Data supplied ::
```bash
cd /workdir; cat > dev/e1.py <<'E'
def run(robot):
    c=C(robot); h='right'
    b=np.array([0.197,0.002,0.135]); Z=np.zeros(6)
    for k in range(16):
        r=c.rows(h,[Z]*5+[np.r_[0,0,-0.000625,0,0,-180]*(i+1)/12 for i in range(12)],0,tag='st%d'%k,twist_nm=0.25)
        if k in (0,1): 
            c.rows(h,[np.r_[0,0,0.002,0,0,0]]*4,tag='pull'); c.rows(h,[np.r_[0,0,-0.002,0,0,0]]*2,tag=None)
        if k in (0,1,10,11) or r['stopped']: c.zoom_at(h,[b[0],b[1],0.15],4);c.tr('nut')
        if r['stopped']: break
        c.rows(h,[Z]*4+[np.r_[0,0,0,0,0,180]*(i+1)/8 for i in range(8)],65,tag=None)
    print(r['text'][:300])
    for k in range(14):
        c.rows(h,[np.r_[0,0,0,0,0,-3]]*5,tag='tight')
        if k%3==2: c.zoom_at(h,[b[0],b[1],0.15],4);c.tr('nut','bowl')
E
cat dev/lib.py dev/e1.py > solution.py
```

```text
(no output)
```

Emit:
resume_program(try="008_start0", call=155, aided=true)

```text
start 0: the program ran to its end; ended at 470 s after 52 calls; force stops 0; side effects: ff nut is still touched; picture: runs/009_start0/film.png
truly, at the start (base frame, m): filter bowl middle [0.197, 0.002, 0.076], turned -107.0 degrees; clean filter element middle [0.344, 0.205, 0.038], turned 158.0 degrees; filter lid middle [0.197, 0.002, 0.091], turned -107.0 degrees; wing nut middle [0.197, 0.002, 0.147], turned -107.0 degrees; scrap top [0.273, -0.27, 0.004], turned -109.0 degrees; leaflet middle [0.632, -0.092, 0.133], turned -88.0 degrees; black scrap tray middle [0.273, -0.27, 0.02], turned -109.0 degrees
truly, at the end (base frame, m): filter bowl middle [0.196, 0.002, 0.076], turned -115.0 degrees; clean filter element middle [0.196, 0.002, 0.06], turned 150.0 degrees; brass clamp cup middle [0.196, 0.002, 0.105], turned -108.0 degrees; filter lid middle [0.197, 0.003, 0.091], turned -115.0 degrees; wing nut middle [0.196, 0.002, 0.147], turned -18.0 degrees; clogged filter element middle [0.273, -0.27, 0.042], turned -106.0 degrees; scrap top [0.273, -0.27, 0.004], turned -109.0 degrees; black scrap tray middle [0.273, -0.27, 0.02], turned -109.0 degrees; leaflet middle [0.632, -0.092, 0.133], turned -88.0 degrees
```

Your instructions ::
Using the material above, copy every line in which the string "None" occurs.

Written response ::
            c.rows(h,[np.r_[0,0,0.002,0,0,0]]*4,tag='pull'); c.rows(h,[np.r_[0,0,-0.002,0,0,0]]*2,tag=None)
        c.rows(h,[Z]*4+[np.r_[0,0,0,0,0,180]*(i+1)/8 for i in range(8)],65,tag=None)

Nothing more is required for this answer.